Reading articles about the ROA and you'll get even more confused. I've seen it equally listed as a 44 or a 45, with the latter term being more correct as to barrel groove and land dimensions and the same for the cylinder. One thing to note on round ball size is that if you have anything except pure lead, expect to have some difficulty in loading. Most of my lead had a fair amount of Antimony involved as well as tin and other trace ingredients. It was hard enough that I had to go to a .454 round ball to ease the loading sequence. I still was able to obtain a nice completed circle of lead when I rammed the ball home so I was not afraid to use that sized ball in my home cast molds. But conical's? Forget it!

The Ruger Old Army is built like a tank and as long as you are using black powder or a sub that uses the same volume measure as true black, It's been said that you could load the chambers full of powder and crush the ball on top of the chamber compressing some of the powder and still be OK pressure wise. Also noted was the fact that that kind of loading would not produce the most accurate load at all. I usually stuck around 25 to 30 grains of powder and had great success.

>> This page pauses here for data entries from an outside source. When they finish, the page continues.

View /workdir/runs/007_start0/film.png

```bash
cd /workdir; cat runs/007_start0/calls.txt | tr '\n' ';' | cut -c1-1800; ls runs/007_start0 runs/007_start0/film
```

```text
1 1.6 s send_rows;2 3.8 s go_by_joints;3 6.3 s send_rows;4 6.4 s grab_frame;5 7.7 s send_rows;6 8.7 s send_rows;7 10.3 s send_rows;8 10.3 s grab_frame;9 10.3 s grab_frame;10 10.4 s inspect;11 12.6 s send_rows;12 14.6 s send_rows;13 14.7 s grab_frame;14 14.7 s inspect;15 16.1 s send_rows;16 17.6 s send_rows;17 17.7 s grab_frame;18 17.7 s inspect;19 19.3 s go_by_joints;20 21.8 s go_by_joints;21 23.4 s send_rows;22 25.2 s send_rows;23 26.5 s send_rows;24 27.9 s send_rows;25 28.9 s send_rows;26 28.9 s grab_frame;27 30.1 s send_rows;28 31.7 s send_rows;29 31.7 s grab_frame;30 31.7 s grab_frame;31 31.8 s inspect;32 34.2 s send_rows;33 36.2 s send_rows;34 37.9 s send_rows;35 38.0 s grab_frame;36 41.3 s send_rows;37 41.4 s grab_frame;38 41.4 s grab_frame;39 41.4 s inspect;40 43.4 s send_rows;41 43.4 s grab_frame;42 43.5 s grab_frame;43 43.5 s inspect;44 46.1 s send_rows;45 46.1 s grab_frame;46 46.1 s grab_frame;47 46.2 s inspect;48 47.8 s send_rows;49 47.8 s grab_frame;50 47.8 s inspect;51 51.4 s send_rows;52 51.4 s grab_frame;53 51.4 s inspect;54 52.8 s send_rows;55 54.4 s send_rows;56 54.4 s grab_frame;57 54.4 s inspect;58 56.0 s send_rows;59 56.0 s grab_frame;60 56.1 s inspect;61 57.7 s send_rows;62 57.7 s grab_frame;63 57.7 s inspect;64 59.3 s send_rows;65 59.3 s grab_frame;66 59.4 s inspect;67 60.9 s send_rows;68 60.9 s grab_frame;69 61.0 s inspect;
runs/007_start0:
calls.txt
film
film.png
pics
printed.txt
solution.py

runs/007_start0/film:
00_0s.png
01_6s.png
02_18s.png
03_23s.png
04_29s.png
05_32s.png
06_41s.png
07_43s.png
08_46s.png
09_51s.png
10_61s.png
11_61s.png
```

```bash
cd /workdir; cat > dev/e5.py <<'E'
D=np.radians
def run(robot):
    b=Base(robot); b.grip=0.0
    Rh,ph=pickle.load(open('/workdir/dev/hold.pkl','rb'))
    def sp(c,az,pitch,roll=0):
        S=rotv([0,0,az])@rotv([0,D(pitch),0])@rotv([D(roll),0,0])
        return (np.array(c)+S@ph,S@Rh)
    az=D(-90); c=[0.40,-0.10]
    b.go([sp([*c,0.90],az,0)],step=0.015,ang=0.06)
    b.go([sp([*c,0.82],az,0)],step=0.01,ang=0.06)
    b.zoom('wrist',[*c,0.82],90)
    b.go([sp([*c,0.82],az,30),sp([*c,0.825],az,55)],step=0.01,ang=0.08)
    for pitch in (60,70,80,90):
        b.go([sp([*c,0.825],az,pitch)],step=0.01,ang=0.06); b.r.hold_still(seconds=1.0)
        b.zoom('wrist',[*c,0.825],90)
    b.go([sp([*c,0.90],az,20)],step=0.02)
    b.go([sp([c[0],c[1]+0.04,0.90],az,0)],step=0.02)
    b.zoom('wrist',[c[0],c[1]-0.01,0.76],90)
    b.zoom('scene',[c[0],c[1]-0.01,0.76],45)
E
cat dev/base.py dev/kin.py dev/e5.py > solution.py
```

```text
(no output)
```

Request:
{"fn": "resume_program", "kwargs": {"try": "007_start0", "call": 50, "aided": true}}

My last two ROA's I ever owned were cylinder converted to shoot black powder 45LC rounds in cowboy shooting ie. SASS. Those were the first guns I shot that sport with and they were a lot of fun (although a bit slower at the loading and unloading tables). But the conversion to 45LC even more so defines the caliber one's talking about when it comes to Ruger Old Armies. One thing that I did do in that conversion that if you ever think of doing that is to take your black powder cylinder and 45LC cylinder to a gunsmith or a good machinist and have them turn material off the breech side of the cylinder to get it to fit if you find it's not a drop in fit. Between my two ROA's the cylinders were off by seven thousandths in length on the Ruger vs. Ruger cylinders. So my machinist had to trim off different amounts from one cylinder to the other and NO the cylinders were not interchangeable between guns. The other thing I had him do was to cut a safety notch 180 degrees away from the cylinder's alignment pin. That way with six rounds in the cylinder I still could safely carry the gun fully loaded and without it I'd be resting on a primer (not a good situation).

Best of luck to you and your new toy. NEVER sell it for any reason! They aren't being made anymore and you'll end up kicking yourself forever if you let this one get away from you. I know, I speak from experience. Smithy.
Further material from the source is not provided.